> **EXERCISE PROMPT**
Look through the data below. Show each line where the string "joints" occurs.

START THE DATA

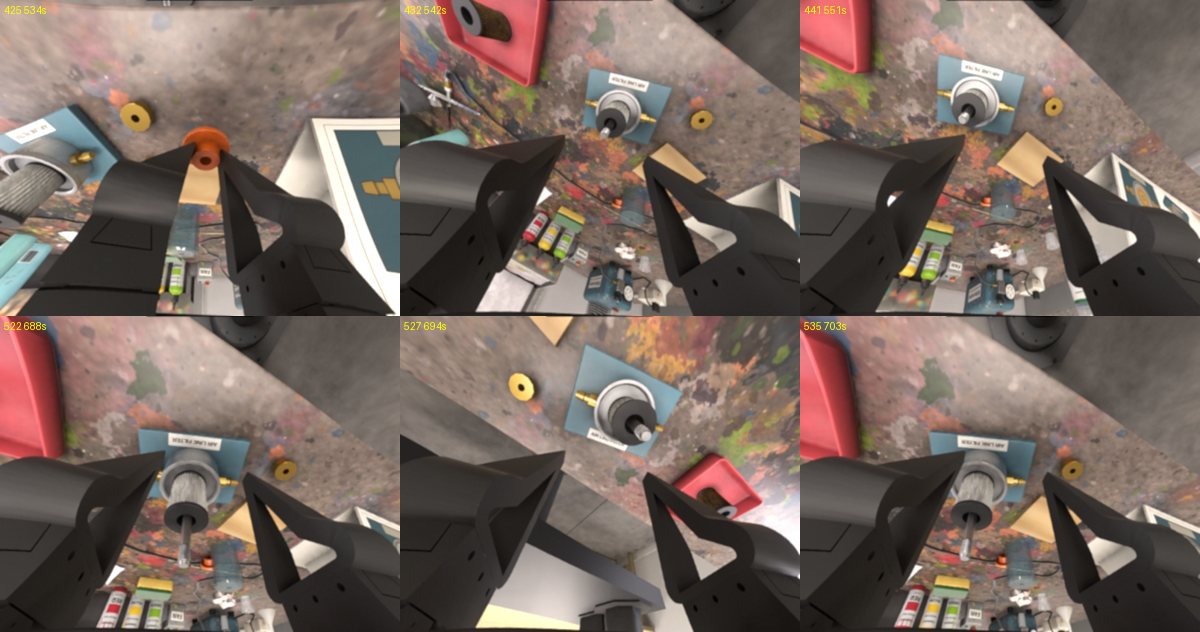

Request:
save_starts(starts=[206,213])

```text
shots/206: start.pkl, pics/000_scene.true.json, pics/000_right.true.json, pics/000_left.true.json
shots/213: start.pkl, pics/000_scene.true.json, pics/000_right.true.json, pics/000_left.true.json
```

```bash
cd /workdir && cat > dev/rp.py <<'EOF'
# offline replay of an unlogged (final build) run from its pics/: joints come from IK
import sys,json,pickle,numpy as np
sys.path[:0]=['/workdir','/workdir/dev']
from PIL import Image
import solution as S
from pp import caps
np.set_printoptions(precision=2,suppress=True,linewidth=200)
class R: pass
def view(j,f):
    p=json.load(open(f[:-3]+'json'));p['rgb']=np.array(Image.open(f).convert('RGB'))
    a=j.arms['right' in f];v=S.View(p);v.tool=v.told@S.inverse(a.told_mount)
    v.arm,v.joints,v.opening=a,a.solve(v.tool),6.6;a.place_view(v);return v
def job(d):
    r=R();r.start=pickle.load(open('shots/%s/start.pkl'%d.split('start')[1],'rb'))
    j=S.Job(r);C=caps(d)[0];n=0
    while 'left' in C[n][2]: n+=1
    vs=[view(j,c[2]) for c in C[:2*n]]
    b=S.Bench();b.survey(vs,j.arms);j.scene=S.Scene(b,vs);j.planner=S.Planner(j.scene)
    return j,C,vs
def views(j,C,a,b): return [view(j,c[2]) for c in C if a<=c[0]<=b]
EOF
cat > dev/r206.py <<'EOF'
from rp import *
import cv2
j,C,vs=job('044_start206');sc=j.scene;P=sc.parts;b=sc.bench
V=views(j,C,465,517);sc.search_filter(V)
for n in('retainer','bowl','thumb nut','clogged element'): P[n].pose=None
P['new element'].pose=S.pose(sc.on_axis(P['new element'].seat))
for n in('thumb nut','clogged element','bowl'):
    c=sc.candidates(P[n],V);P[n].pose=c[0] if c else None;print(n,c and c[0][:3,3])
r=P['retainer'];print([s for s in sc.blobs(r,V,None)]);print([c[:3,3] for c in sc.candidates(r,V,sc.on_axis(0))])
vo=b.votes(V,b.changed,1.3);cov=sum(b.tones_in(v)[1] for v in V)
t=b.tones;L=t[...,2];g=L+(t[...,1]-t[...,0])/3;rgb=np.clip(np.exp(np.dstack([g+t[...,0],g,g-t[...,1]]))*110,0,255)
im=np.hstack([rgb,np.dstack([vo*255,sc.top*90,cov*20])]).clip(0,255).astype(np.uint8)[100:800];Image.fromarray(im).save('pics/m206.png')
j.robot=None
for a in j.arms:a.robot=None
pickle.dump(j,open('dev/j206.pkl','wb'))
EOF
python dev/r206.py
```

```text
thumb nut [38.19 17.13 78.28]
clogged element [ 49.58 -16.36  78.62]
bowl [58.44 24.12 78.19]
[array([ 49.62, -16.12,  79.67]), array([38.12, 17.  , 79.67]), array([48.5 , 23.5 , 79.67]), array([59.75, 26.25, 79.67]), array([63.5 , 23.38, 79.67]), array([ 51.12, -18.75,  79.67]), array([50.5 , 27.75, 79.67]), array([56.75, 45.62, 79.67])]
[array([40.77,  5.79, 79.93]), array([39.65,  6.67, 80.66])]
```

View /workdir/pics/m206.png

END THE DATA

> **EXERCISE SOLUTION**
# offline replay of an unlogged (final build) run from its pics/: joints come from IK
    v.arm,v.joints,v.opening=a,a.solve(v.tool),6.6;a.place_view(v);return v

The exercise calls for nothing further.